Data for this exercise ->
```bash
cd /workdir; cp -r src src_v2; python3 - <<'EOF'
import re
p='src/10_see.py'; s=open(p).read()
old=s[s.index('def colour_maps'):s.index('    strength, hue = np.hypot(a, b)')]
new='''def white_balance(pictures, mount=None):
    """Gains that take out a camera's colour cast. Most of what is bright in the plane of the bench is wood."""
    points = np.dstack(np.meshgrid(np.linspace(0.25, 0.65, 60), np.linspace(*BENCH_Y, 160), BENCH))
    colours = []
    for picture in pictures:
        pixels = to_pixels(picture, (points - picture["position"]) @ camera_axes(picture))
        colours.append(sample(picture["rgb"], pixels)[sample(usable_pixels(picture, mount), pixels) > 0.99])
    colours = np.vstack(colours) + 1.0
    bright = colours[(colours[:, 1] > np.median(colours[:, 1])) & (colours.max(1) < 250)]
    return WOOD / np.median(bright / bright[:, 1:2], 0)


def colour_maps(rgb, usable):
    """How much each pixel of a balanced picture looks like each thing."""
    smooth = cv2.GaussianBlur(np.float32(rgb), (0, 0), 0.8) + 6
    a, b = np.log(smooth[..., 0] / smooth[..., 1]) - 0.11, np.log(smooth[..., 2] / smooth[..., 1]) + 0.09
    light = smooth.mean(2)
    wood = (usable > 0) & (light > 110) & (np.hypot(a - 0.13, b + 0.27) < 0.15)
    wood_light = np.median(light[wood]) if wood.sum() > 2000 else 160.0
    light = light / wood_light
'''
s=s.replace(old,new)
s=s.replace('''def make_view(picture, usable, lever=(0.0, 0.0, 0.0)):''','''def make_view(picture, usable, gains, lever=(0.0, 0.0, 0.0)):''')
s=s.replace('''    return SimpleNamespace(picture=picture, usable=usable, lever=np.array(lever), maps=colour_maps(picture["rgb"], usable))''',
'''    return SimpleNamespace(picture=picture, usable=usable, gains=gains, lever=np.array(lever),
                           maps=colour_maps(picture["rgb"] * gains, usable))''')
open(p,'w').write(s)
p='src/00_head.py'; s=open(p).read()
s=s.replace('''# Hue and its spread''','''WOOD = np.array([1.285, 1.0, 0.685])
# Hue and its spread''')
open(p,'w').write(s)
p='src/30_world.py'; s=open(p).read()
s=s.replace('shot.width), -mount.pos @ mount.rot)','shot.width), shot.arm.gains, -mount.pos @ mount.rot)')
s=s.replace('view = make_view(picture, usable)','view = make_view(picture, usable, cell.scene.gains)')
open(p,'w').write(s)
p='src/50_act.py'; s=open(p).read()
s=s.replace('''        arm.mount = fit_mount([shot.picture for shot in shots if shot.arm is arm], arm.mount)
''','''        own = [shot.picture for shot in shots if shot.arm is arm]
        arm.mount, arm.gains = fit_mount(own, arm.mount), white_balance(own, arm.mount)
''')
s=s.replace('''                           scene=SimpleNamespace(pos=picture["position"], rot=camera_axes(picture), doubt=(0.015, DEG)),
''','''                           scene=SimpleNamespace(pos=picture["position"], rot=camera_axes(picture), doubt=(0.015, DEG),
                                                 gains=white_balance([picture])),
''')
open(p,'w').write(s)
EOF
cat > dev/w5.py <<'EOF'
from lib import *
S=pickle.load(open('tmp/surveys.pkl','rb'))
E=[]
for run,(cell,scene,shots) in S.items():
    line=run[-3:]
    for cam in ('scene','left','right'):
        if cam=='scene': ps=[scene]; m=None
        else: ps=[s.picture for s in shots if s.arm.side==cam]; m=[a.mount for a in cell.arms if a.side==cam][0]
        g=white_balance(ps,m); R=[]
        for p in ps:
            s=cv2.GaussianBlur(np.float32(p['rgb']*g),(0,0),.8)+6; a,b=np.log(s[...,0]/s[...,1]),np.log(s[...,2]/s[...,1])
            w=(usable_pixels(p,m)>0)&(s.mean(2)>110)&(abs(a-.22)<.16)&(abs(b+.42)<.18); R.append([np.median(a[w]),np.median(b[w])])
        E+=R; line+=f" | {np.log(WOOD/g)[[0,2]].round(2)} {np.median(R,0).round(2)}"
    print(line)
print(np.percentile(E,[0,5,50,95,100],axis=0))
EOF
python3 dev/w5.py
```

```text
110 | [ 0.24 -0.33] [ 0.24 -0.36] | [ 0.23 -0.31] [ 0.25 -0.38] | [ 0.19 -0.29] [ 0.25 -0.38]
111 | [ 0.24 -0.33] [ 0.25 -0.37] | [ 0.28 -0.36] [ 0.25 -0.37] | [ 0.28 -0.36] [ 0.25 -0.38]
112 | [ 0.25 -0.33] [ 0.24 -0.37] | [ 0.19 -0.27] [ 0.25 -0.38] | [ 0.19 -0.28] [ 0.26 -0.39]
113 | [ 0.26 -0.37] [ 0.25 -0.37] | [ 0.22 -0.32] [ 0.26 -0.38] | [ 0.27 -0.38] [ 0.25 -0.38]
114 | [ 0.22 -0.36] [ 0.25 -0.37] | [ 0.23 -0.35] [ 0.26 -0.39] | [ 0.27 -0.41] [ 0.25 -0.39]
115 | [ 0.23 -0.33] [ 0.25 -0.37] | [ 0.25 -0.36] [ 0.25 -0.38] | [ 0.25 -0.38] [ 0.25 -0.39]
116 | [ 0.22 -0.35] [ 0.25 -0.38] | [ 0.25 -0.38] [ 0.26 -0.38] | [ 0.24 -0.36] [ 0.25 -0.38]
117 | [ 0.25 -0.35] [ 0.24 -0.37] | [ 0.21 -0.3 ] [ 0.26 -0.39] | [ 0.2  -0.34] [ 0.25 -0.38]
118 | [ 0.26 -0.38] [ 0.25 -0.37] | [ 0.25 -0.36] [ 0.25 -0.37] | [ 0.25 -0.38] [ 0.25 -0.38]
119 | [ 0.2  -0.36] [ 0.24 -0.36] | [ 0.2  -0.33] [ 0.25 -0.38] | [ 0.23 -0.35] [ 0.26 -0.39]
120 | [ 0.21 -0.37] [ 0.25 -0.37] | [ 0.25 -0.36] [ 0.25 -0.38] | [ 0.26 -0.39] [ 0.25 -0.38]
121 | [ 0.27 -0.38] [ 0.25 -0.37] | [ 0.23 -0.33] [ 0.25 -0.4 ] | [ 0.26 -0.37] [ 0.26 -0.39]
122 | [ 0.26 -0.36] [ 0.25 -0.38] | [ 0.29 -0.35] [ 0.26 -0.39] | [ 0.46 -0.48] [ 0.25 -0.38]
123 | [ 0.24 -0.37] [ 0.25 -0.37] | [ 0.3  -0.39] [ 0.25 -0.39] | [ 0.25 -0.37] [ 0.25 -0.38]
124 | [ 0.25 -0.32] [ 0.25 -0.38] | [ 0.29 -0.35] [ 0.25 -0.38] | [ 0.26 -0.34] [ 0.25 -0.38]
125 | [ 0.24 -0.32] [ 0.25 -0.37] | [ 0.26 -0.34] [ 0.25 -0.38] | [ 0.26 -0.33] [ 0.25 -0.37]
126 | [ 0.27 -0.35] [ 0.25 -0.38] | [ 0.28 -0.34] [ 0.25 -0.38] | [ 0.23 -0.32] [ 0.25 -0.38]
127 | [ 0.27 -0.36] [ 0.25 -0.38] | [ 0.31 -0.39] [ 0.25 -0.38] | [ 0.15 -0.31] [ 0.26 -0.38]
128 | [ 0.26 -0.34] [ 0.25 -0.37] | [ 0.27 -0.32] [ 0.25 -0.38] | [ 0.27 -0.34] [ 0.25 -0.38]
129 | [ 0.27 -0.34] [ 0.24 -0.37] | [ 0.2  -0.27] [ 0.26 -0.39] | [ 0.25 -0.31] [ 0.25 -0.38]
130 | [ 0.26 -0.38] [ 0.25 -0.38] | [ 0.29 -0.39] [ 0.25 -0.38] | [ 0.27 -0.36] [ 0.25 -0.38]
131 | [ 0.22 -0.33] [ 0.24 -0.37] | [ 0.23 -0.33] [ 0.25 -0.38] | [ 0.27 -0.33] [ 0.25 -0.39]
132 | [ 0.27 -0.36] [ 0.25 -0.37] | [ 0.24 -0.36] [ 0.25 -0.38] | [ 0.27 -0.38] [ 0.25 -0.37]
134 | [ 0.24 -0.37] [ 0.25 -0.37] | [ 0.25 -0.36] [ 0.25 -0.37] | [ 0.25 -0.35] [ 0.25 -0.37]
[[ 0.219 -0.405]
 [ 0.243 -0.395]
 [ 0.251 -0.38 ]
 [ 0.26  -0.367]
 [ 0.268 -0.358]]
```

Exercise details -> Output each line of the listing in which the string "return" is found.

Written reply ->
    return WOOD / np.median(bright / bright[:, 1:2], 0)
s=s.replace('''    return SimpleNamespace(picture=picture, usable=usable, lever=np.array(lever), maps=colour_maps(picture["rgb"], usable))''',
'''    return SimpleNamespace(picture=picture, usable=usable, gains=gains, lever=np.array(lever),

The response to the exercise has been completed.